Last updated 3 years ago by Zain Sajjad


The Open Neural Network Exchange (ONNX) is an open standard for representing machine learning models. With ONNX, AI developers can more easily move models between state-of-the-art tools and choose combinations that are best for them. ONNX is developed and supported by a community of partners including AWS, Facebook OpenSource, Microsoft, AMD, IBM, Intel AI, etc.


On November 29th, 2018 Microsoft entered the arena of AI on browsers with the announcement for ONNX.js, their open-source library to run ONNX models on browsers. This is yet another option for web developers for running ML models on browsers and build amazing user experiences on the web.

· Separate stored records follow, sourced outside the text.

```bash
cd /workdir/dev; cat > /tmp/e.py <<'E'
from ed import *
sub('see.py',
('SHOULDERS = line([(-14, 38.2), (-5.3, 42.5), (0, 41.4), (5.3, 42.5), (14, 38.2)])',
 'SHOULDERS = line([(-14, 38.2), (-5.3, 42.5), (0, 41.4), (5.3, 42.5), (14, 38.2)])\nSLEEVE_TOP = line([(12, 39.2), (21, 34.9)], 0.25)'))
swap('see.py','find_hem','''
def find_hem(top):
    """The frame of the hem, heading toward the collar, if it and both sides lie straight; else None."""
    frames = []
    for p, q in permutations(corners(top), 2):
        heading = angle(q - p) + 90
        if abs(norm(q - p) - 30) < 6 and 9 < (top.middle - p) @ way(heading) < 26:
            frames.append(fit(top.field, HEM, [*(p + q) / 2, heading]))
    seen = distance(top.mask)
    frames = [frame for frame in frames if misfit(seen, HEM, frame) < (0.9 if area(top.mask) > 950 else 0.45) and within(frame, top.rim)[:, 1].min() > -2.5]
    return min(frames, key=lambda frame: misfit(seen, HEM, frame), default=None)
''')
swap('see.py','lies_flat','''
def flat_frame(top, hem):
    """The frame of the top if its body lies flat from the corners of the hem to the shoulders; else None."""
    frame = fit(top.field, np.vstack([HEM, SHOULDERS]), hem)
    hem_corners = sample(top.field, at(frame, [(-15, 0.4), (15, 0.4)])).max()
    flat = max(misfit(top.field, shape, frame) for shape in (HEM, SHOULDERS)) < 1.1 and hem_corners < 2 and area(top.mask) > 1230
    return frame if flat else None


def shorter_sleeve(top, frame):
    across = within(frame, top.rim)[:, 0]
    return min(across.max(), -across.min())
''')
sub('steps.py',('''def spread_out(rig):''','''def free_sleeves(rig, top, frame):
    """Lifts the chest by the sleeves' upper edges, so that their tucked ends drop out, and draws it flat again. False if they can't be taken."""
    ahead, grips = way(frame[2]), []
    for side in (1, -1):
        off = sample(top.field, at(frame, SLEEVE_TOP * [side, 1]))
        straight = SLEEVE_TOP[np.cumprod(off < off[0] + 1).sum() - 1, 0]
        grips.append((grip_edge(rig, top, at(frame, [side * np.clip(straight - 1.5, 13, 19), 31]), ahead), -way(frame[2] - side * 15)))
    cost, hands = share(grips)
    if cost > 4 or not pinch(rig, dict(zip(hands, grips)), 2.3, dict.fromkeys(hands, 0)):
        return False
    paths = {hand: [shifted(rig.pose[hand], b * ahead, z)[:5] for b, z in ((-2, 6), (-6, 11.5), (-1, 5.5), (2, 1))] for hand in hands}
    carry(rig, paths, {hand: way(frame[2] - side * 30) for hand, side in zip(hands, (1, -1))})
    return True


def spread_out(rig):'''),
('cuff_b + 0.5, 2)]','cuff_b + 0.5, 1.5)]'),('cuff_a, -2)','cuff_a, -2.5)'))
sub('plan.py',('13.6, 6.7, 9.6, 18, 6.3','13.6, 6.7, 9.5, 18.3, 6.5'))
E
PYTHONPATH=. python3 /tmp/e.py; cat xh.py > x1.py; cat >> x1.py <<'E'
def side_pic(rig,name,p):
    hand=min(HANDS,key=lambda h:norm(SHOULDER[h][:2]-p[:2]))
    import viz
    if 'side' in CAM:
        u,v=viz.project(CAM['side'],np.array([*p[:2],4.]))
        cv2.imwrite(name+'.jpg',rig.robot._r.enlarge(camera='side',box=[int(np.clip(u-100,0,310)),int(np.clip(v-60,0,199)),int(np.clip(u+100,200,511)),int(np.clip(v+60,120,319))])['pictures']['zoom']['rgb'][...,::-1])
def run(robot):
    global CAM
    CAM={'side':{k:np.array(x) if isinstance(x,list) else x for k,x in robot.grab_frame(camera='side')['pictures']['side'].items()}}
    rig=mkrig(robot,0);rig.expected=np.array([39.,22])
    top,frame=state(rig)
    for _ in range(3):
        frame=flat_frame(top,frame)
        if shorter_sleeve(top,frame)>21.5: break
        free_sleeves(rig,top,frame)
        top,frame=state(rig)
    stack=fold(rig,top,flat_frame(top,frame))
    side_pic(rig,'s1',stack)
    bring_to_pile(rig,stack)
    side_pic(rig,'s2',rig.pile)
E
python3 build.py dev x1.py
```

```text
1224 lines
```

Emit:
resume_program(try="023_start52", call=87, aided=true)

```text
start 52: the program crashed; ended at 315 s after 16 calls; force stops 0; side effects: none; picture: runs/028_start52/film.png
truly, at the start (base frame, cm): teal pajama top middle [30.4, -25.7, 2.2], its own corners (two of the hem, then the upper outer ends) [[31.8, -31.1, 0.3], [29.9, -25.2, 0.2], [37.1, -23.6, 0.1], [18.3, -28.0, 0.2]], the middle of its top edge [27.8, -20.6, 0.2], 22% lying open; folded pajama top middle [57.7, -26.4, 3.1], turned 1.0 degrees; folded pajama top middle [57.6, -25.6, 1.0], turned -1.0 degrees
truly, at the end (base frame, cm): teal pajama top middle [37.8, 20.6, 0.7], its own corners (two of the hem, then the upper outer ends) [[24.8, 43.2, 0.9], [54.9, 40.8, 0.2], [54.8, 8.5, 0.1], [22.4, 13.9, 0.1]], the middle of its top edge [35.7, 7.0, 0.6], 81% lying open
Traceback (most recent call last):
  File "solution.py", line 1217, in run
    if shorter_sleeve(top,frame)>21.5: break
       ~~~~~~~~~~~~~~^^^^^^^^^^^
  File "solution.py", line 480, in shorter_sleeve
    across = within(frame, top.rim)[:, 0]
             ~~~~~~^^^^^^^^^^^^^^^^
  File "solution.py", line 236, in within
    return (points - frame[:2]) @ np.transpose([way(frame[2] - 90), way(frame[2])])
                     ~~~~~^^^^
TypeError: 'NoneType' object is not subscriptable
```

Why ONNX.js? — Lightning Performance! ⚡️

With the development of Keras.js & TensorFlow.js, Microsoft had to come up with a solution that can deliver better results along with a good developer experience. IMHO, Microsoft succeeded in the performance arena to a large extent. Here are a few things that make it stand out.

  • ONNX.js can run on both CPU and GPU.
  • For running on CPU, WebAssembly is adapted to execute models at near-native speed. Furthermore, ONNX.js utilizes Web Workers to provide a “multi-threaded” environment to parallelize data processing. This is a really a great feature, as Keras.js and TensorFlow.js don't support WebAssembly usage on any browser.
  • For running on GPUs, a popular standard for accessing GPU capabilities — WebGL is adopted.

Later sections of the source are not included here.